“This is an emergency broadcast from the BBC. Information of a possible nuclear strike against this country has been received.” É com este alerta de aviso que começa o novo álbum de Luke Haines, um dos meus mais queridos heróis da velha Albion. Haines tem andado em grande forma, como é seu timbre aliás, desde o tempo dos The Auteurs. Ultimamente, Luke Haines tornou-se ainda mais irrequieto e surge agora com esta nova e improvável proposta: um disco sobre bunkers nucleares em redes subterrâneas, e sobre o perigo eminente de ataques devastadores. A “frieza gélida” do anúncio de abertura de British Nuclear Bunkers tem perfeito seguimento em todo o disco, e por isso a escolha acertada de ser inteiramente tocado em sintetizadores analógicos. O som assético confere-lhe um caráter único, despojado, metálico, impessoal. Trata-se, como é fácil perceber, de mais um disco conceptual, depois dos anteriores New York In The ’70s (com crítica entusiamada neste mesmo site), Rock And Roll Animals e 9½ Psychedelic Meditations on British Wrestling of the 1970s And Early ’80s, apenas para citar os mais recentes. Esta parece ser a praia de Luke Haines, um dos génios mais incompreendidos do pop-rock das últimas duas décadas e meia. Saiu no último dia 16 pela excelente Cherry Red Records, e é um primor!
São várias as coisas que me agradam neste disco. Uma certa linguagem kraut, por exemplo, a aproximação (ou será melhor dizer colagem?) aos enormes Kraftwerk – ouça-se, como meros exemplos, a faixa “Camden Borough Control”, sobretudo quando os sons estridentes do que me parecem ser sirenes dão lugar ao dedilhar das teclas melodiosas dos sintetizadores, e também “Deep Level Shelters Under London”, o tema que encerra o disco -, as melodias primárias e ritmadas desenhadas em “Test Card Forever”, e até um certo tom de divertimento pueril que percorre todos os minutos de duração deste novo trabalho de Luke Haines. É, a bem dizer, um disco quase instrumental, onde as partes vocais são mais faladas do que cantadas, e não chega a ter meia hora de duração. Da minha parte, satisfaço-me com essa curta duração, não por ser de facto reduzida, mas por me parecer certeira no tempo útil que oferece ao ouvinte, tempo ideal para que se construa uma realidade futura imaginada (utópica, distópica, próxima, distante?) e se saia dela a tempo de não se deixar intoxicar com a toxicidade dos gélidos e terríficos ambientes criados.
Tudo conta e tudo vale na obra de Haines, até a ideia de um tempo que aqui se imagina futuro, e que em trabalhos anteriores (os que já citei neste mesmo texto) nos faziam recuar algumas décadas. Como se perceberá, este não é um disco amigo de todas as horas, muito menos um trabalho de audição fácil. Pelo contrário, British Nuclear Bunkers pode criar, sobretudo no ouvinte menos atento aos devaneios de Luke Haines, um certo incómodo, uma estranheza impossibilitadora de nele se poderem encontrar motivos mais escondidos e menos óbvios de encantamento. Mas depois, é essa a minha esperança (mais do que certeza), todos esses involuntários equívocos podem desfazer-se, percebendo-se então, assim o espero, a grandeza e a beleza ímpares deste álbum. Pouco próximas da ideia clássica de canções, as dez curtas faixas de British Nuclear Bunkers mais parecem uma banda sonora de um raro filme noir de culto. De facto, Luke Haines já frequentou musicalmente esses terrenos (Christie Malry’s Own Double Entry, de 2001), mas esta sua mais recente proposta discográfica soa ainda mais a banda sonora, mesmo sem pertencer a essa categoria, o que não deixa de ser curioso.

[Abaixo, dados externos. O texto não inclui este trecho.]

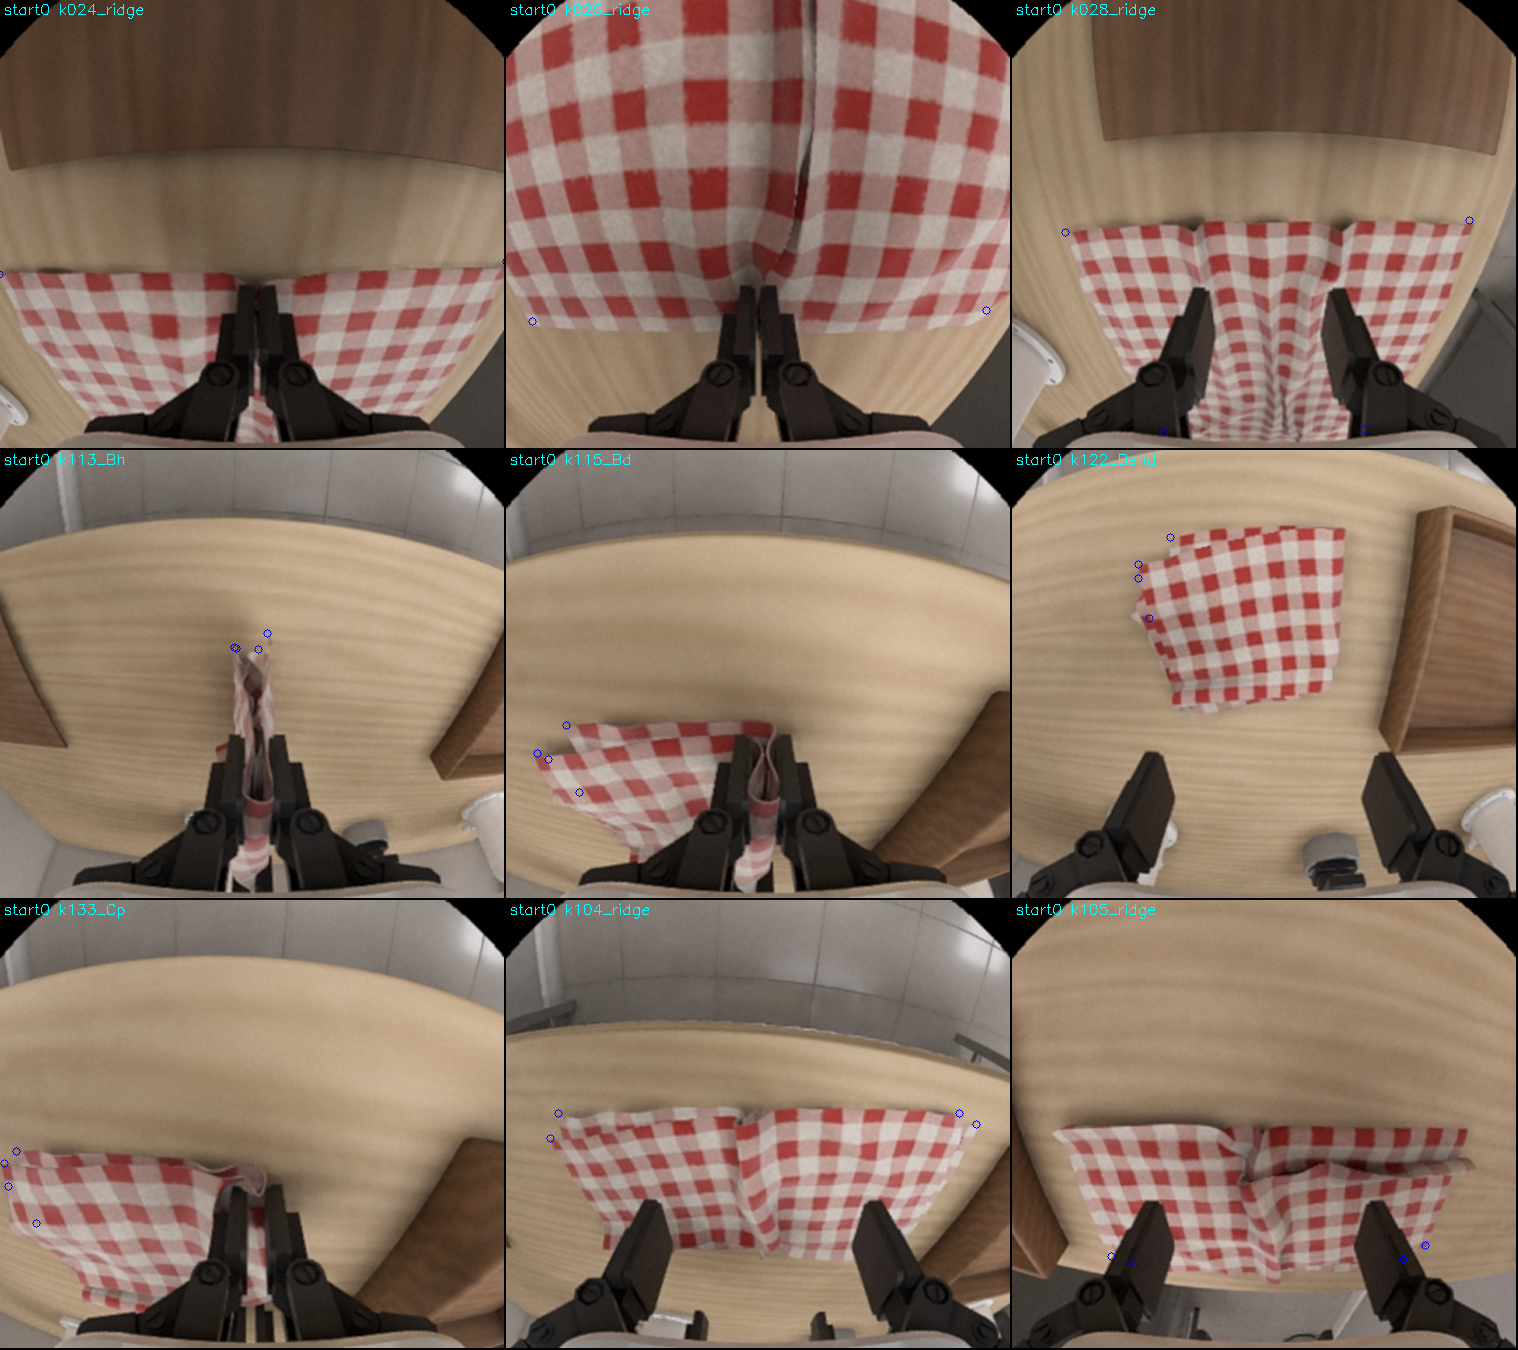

Curioso é também o mundo de Luke Haines! Incapaz de fazer dois álbuns iguais, sobretudo quando os grava em nome próprio, o músico nascido em Walton-on-Thames (adoro este nome de localidade) há 48 anos, tem feito de 2015 um ano extraordinariamente prolífico. Depois de Raving (Volumes 1-75), em que gravou um mesmo álbum por 75 vezes, e cuja tiragem foi limitada a essas sete dezenas e meia, lançou ainda uma mini-ópera intitulada Adventures in Dementia sobre um tipo que se quer fazer passar por Mark E. Smith em férias na sua auto-caravana, e ingleses punks fascistas de uma banda de nome Screwdriver. Parece-vos tudo isto algo inusitado? Então é porque não conhecem bem o trabalho do homem em questão e o seu riquíssimo universo particular. British Nuclear Bunkers é apenas o mais recente capítulo do seu trajeto musical. Desta vez, o que temos é “Maximum Electronic Rock and Roll”, Luke Haines dixit.